Surface characterisation of modified pan based carbon fibres

• Main Author: Osbeck, Susan
• Other Authors: Bradley, Robert ; Liu, Chaozong ; Idriss, Hicham ; Ammar-Khodja, Isabelle ; Baidak, Alex ; Ward, Steven
• Published: Robert Gordon University 2011
• Subjects: 620.112
• Online Access: http://ethos.bl.uk/OrderDetails.do?uin=uk.bl.ethos.537248

This thesis examines the surfaces of polyacrylonitrile (PAN) based high strength (HT) carbon fibres modified by electrochemical and ultra-violet ozone (UV/O3) treatment methods.

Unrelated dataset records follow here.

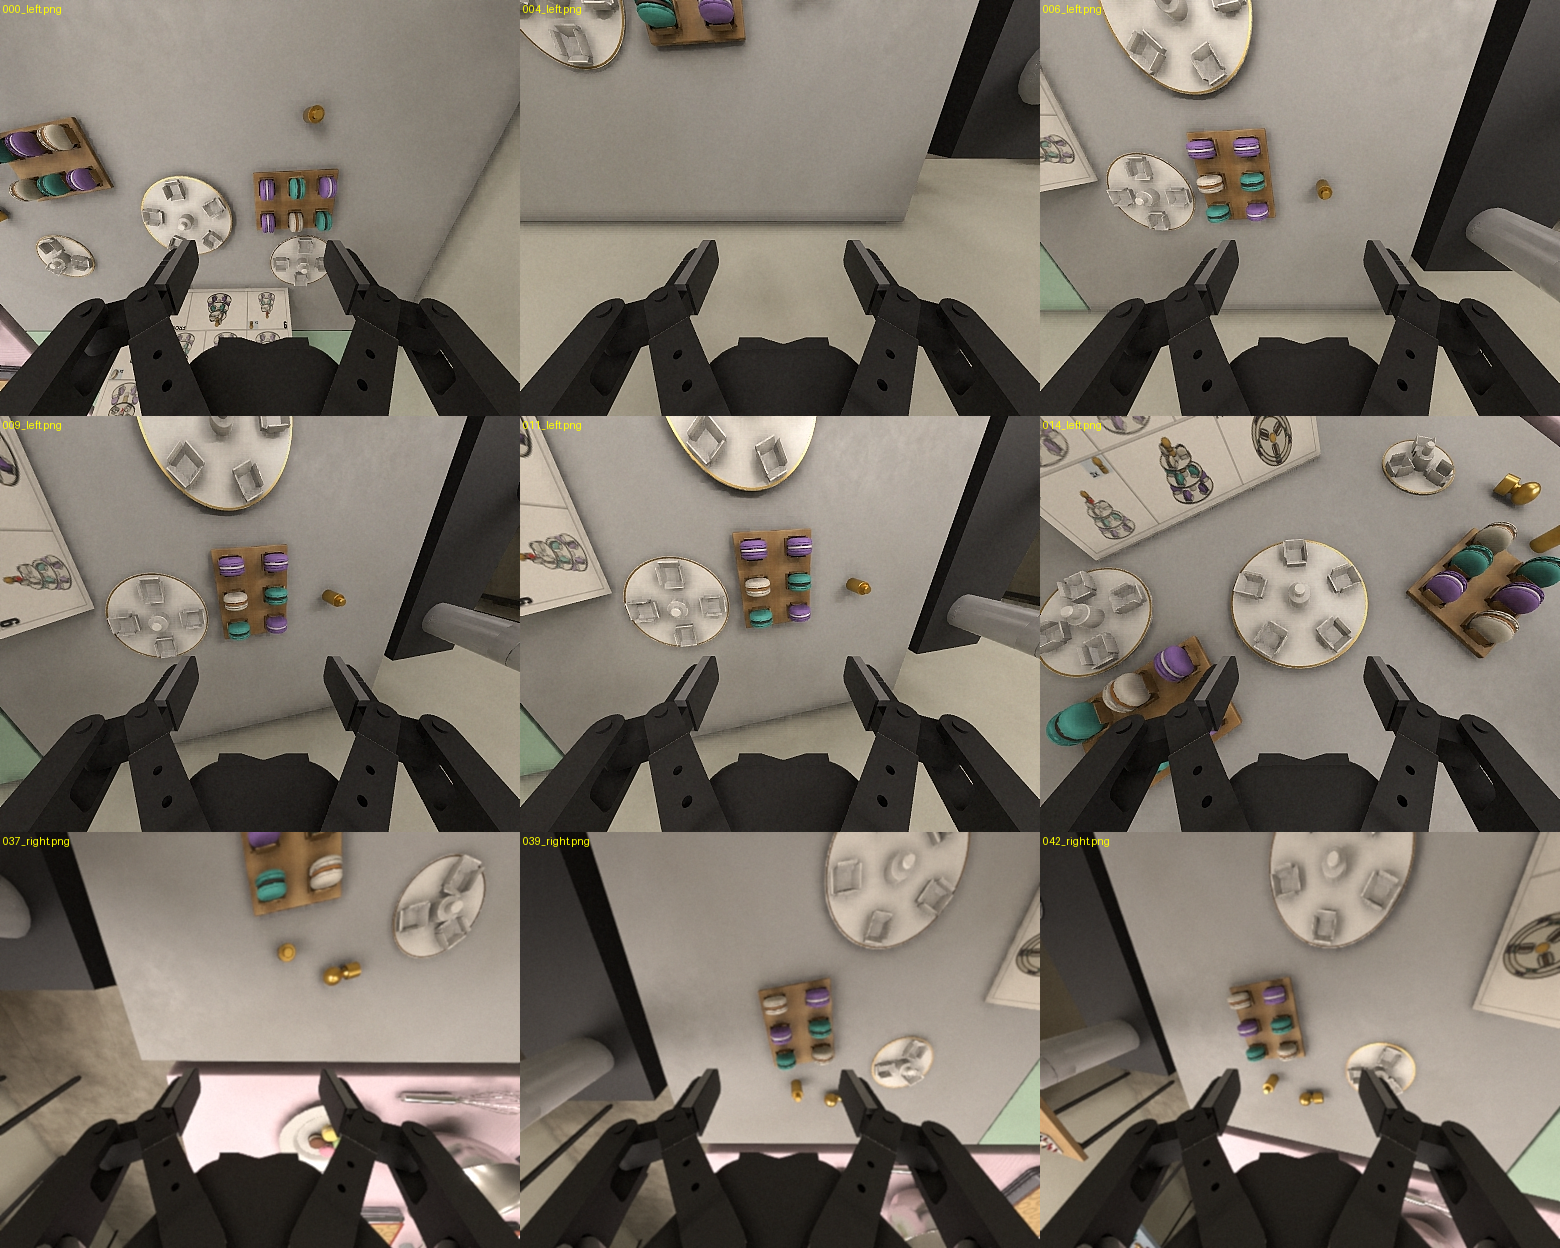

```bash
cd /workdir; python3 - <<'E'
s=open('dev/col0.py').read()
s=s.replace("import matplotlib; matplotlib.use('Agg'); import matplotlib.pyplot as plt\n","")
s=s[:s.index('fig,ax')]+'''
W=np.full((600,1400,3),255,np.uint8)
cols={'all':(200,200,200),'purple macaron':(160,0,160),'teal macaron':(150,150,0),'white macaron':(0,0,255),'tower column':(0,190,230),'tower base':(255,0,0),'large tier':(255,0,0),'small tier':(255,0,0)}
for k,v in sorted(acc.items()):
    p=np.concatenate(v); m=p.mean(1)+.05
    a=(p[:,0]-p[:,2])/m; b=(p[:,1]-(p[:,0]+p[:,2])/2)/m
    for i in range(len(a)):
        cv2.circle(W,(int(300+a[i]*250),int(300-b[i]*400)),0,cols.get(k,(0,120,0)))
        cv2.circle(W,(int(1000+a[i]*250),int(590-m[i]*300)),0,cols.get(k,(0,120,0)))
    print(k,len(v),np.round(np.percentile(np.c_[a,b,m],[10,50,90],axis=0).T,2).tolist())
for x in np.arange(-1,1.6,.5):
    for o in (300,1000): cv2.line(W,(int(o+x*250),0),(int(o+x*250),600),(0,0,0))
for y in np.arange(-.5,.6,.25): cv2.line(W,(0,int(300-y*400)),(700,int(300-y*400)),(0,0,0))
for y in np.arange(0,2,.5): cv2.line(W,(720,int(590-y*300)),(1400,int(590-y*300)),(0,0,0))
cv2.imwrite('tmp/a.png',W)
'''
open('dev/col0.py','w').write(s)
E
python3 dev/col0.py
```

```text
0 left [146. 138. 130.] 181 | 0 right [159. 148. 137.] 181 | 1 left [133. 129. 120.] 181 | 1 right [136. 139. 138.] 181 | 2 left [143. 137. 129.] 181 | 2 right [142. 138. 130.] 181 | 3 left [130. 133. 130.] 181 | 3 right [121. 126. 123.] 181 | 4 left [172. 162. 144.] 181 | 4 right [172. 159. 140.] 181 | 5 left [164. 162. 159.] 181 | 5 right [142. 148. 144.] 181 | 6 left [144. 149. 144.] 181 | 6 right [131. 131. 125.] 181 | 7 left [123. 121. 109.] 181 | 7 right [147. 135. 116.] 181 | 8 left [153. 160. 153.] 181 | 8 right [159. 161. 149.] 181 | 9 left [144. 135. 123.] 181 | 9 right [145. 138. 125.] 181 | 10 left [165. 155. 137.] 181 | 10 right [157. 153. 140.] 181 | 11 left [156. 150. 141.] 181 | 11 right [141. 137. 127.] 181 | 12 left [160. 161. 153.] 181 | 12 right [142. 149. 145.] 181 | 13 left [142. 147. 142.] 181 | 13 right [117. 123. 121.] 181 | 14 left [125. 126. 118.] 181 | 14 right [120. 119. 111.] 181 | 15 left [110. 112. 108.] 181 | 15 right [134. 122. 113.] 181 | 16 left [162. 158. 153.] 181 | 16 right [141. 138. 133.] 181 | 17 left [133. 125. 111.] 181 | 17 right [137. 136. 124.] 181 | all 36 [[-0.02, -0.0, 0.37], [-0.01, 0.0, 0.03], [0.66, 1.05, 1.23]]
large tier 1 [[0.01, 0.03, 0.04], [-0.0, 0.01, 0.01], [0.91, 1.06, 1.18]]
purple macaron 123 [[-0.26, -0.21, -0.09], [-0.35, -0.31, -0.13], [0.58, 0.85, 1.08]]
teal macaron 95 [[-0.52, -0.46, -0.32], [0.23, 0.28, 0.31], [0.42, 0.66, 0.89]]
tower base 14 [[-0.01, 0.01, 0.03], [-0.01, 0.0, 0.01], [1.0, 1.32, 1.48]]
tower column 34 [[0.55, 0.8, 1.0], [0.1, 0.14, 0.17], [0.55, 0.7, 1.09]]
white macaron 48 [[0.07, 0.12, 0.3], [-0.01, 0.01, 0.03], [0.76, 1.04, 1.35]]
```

The surface and bulk study was conducted by x-ray photoelectron spectroscopy, scanning electron microscopy, transmission electron microscopy and Raman spectroscopy. In addition, immersion calorimetry in polar and non-polar liquids, as well as dilute resins, is used to investigate fibre surface energies while temperature programmed desorption (TPD) is used to investigate adsorption of linear alcohols (C1 to C4) on the fibres. One of the main aims of the work is to understand the reaction mechanisms that take place between the surface oxygen functionalities on treated carbon fibres and the resin molecules that are used in forming composites. UV/O3 treatments were shown to produce significant levels of oxygen on the fibre surface. Anodic treatments did not alter the surface morphology, while UV/O3 treatments were seen to increase surface areas six fold. Immersion calorimetry measurements showed similar trends to carbon black materials but, due to the small surface areas of the fibre (typically 1 m2/g), the rush-in effect and heat of ampoule breakage was found to overshadow the signal from the fibre. TPD measurements showed that alcohol adsorption was considerably enhanced by the presence of surface oxygen. In addition a relationship between the acidity scale of the alcohols in the gas phase and the extent of their dissociative adsorption at room temperature was established. Overall this work has shown UV/O3 to be a successful surface treatment method, superior to electrochemical treatments and TPD to be a promising method for investigating bonding.